哪知于卯根本不喝他这一壶,微微笑道:“吴昕,我给你安排个好去处好不好?”
“好去处,什么好去处?”吴昕不明就里。于卯喝了一半的豆汁碗交到左手,右手做了一个抹脖子的动作,“你把刀像这样一勒,一了百了,我就不去官府告你强抢民女之罪了。”
吴昕要抓他们表功,对方却劝他自杀,气得差点岔了气。想到身上有刀,未必对付不了他们,拔出腰刀恶狠狠道:“走不走,不走别怨老子不客气了。”
于卯把半碗豆汁倒在地上,双手较力将碗掰成两半,半片碗打水漂似的抛下吴昕,在手腕处一划而过,吴昕“当啷”一声腰刀落了地,情知不好,很见机地转身逃往前门。没等他的脚跨过门槛,于卯把另一半的破碗也扔了出去,这次划过的是吴昕的脖上颈动脉,吴昕扑通倒地,双腿一阵抽搐,眼见活不成了。临死之前终于强打精神喊了一句:“刽子手!”
于卯用半只破碗干掉吴昕,芸儿高兴的拍起了小手,向于卯道:“你真厉害,什么时候我能学到你的本事就好了。”
于卯微微笑道:“于某的本事不过尔尔,我们王府的石大管家,杀人连只破碗也不用的,伸出一根手指头就能要人的命。姑娘要想学本事,最好找他。”

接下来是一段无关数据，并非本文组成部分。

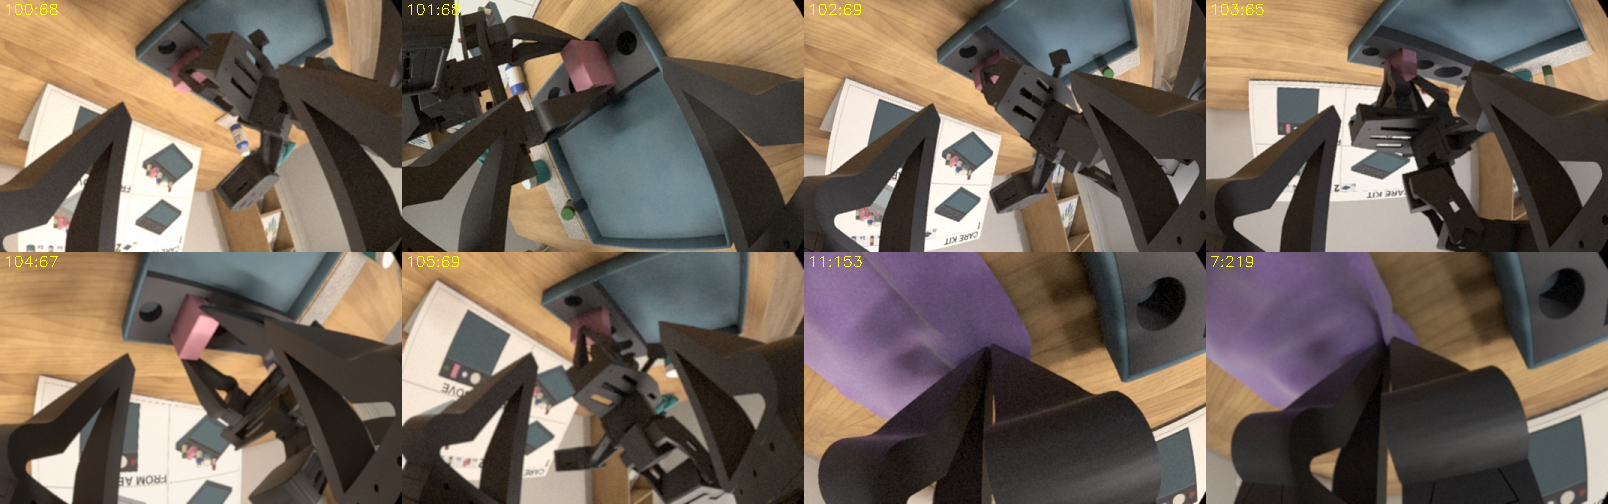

芸儿无限惋惜的说:“真有那么厉害?可惜他在什么王府,我没法跟他学了。”
“怎么没法跟他学,”于卯道,“姑娘不想跟我们去沂王府也是不成的了。”
“为何?我为什么必须跟你们走?”
于卯指着地上的尸体:“州衙大牢副总牢头死在你家,你认为不逃能行吗?”
“我跟爹要逃,不必去什么王府,城北舅舅家不到五里路,我跟爹去那里。”一直吓得呆呆发愣的魏老汉方才长叹一声道:“你去魏家庄舅舅家,无非是为了见肖熠方便,我告诉你,早些死了那条心,你难道不知道你娘是怎么死的吗。”
芸儿撅起了小嘴道:“我知道肖熠是杨大发的外甥,难道舅舅杀了人,需要外甥来顶罪吗。”
听说芸儿早有相好的,汤灿脑袋嗡了一下,暗自着急,怎样才能让芸儿跟着他们一起走呢。
于卯开口道:“芸儿姑娘,你爹说得对,现在躺在你家的是三具尸体,躲到舅舅根本不管用,官府很快会找了去,为了你们父女的安全,必须跟我们走。”他抬头望了望太阳,早已西斜。如果今天不能出城,吴昕他们失踪的消息一旦传出去, 明日他们再想出城,势比登天还难。
“不要多说了,赶紧收拾收拾走吧。”于卯转身走向草棚,经过被吴昕打昏的狱卒身边,照准他的前胸一脚踢去,狱卒惨叫一声再醒不过来了。
他怎么知道这名狱卒是装死?并且如此心狠手辣,汤灿在惊异中感到最多的是恐惧。